“She’s open to going to school in Canada,”
McGill is the best known university in Canada, and is academically very strong (and very difficult). However, there are a lot of other very good universities in Canada. Most are easier to get into than McGill and also less expensive for an international students (McGill can charge more due to its reputation). Many are likely to cost about the same or only slightly more than your in-state public school.
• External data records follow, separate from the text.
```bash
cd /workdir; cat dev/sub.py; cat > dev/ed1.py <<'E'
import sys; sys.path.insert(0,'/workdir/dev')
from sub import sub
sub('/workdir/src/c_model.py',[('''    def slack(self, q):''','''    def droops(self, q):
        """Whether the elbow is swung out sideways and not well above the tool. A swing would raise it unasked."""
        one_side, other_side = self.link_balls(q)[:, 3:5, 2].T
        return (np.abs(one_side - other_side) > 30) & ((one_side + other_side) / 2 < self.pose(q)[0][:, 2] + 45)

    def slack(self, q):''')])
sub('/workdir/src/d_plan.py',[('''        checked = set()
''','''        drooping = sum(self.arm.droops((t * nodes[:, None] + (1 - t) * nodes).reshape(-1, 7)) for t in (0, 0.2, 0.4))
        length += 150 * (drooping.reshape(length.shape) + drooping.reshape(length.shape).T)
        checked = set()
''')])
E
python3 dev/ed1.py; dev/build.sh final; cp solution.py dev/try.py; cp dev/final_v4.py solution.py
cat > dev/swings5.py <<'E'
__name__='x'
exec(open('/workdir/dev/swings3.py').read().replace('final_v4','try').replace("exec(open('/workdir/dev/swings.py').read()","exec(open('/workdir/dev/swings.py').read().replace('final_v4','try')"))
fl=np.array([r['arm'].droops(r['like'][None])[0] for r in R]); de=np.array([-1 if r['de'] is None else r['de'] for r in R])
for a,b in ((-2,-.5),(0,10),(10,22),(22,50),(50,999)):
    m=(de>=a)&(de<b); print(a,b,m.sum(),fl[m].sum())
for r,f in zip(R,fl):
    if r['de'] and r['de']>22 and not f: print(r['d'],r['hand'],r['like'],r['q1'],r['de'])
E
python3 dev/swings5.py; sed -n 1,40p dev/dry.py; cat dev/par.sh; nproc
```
@nhtigerdad, I gather that you are from New Hampshire. That puts you relatively close to some very good Canadian schools that are worth considering. In Quebec there is McGill (which you know about), Concordia (a relatively large university in Montreal just up the street from McGill) and Bishop’s (a small university in Lennoxville very close to Sherbrooke and 30 miles from the Vermont border). The other universities in Quebec teach in French. Dalhousie is a very good university in Halifax Nova Scotia. Other very good small schools in eastern Canada include Mount Allison, Acadia, and St Francis Xavier. We toured all of these schools and were quite impressed with all of them. If you average all of the rankings for the last twenty years or so, Mount Allison and Acadia probably come out as ranked #1 and #2 among small primarily undergraduate universities in Canada. If your daughter is #10 out of 250 at a normal public high school in the US, admission might be hard to predict for McGill, but she should be able to get into any other university in this list.
My understanding is that some merit aid is possible, but I think that if you look at the cost for international students you will probably find that you don’t need it at any of these schools other than McGill.
Looking slightly west from New Hampshire, there are of course a large number of very good universities in Ontario. However, for the few where I have looked at international student costs, these have been more expensive for international students when compared to the ones in Quebec and eastern Canada. I mostly looked at the best known ones (Toronto, Queens, McMaster, Waterloo) and haven’t looked at the others, many of which are very good (eg, Guelph, Trent, Ottawa, Carleton, York, Ryerson, …).
By the way, we had a similar situation regarding “assets that we couldn’t sell but show up on the NPC”, and found that the most economical schools were likely to be our in-state public university, or schools in Canada.